A Collector of Senegalese Jewelry Tells Her Story


The exhibition “Good as Gold: Fashioning Senegalese Women,” showcasing jewelry created by master goldsmiths in Senegal in the early and mid-20th century, opened on Oct. 24 at the Smithsonian’s National Museum of African Art. It will remain on view through Sept. 29, 2019.

The show celebrates the gift to the museum by Utah-based art historian Marian Ashby Johnson of more than 250 pieces of jewelry, along with photographs and other documentation. Johnson and her husband, historian G. Wesley Johnson, lived in Dakar for two years in the early 1960s and repeatedly returned to carry out research in their respective areas. Lightly edited excerpts follow from her recent interview with The Georgetowner.

“We were very excited to go into Senegal because we were living in Paris and that was going to be a whole different thing. We had done some research to get ready for this. I got pregnant in Paris, so I was pregnant. It was 1963. We came up in the Lyautey, a little boat that went from France to Senegal. As we came up to the coast, I could see all the colors and all the handsome young men and beautiful women with all the fabrics. They were rushing everywhere and it was just so exciting I almost jumped out of the boat and swam over to the edge so I could be a part of them. It just really enchanted me in the first place.

“I started looking at the markets, but as I got used to things the most exciting place to me was the ateliers of the goldsmiths — blacksmiths and goldsmiths, because at that time they were doing blacksmithing as well as goldsmithing. And I would go in and visit with them. I was working also at the archives at that time in Dakar. And I found that there was nothing written on the gold jewelry, except for two articles that were written by young artisans themselves.

“Walking into their ateliers was one of the most exciting things I ever went through, because it was a very dark, dusty, smoky place with a little hole in the ground that was their furnace to melt things and get them together. There were young apprentices and  then older gentleman, too, but the main goldsmith was always well-versed in French. It was so delightful to talk to him, because he wanted to talk about his family and his ancestors, because they had been goldsmiths as well. It was so exciting to see what they could do with the jewelry. And I was a little nervous about spending too much time with them, but I found that so many of them were willing and wanting to talk about it. They wanted to talk about their ancestors and they wanted to talk about the techniques and the tools and the styles.

“One of the sad things about this was I could see things that I knew were old and traditional and very often they were melting them down or crushing them to make new things for some clients. It was so frightening to me that I just quickly started buying as many as I could. And I didn’t have very many funds. As I went, each time there was something new that I could find out, for example, the different names of things and how they gave them names.

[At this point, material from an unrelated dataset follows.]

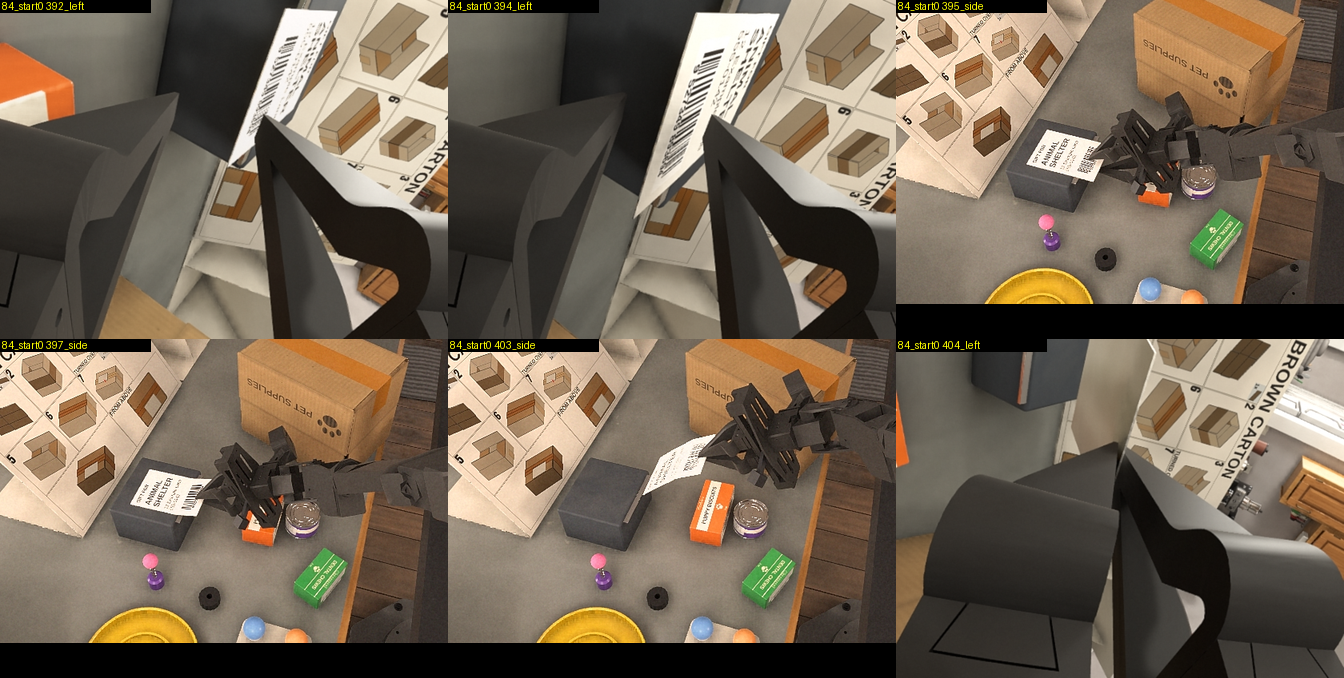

“The tradition of women known as señares started very early on. As the Europeans came to Senegal, they had no wives that they brought with them. Some of the upper-class women wouldn’t really have that much to do with them, but there were a number of women who did, and they would then get married in a contractual marriage. These women became known as señares. They learned the languages, they learned the ways of French or Portuguese or whatever, they learned all the ways of business. These women became very astute and very politically oriented. It went on for several generations.

“The señares were very careful about their bodies. They had nice outfits that covered themselves and they also built them on an idea of what European dresses were all about and costumes were all about. But they embellished them very much. They had layers of fabrics, beautiful fabrics. These women had the opportunity to get the best of the furniture that came through this trade, the best of the fabrics that came through this trade. And they saw pictures of women in Europe and other places, so they could take parts of that to form their own jewelry and their own outfits. At that point, they became very interested in the jewelry. Some of these very wealthy señares had three floors of house, and on the bottom floor they would have their goldsmiths and their seamstresses and a whole slew of people who worked for them.

“Both ethnic groups, Wolof and Toucouleur, have goldsmiths, but they had a lot of connections. There are certain aspects to the jewelry that is definitely more Toucouleur than it is Wolof. The heaviness and the more solid things is more Toucouleur. The Wolof is more delicate and light, more filigree. There’s kind of a weight to the Toucouleur jewelry. It just looks more dramatic rather than elegant. I’m making very broad statements.

“Jewelry was very much a part of the whole social situation. Every one of the celebrations was always involving jewelry. They would wear these beautiful outfits and they’d borrow them or they would buy them or their people would. And they gave lots of jewelry and fabrics and things at all the celebrations — marriages and baptisms. And their grandmother’s jewelry was important because they used their grandmother’s and their great-grandmother’s and their great-great-grandmother’s jewelry. And they knew something about the goldsmiths that made them.

“I think you can tell the love that I have of the people and the jewelry and how it all comes together, and how this is a really unique style and should be better known. They’re never saying ‘Senegalese art region.’ I hope they are going to have an art region for Senegal. That’s very important to me.  And I think it’s time to have some ‘ta-dum,’ some excitement on gold filigree jewelry from Senegal and these wonderful artisans that have been working so hard over many centuries.”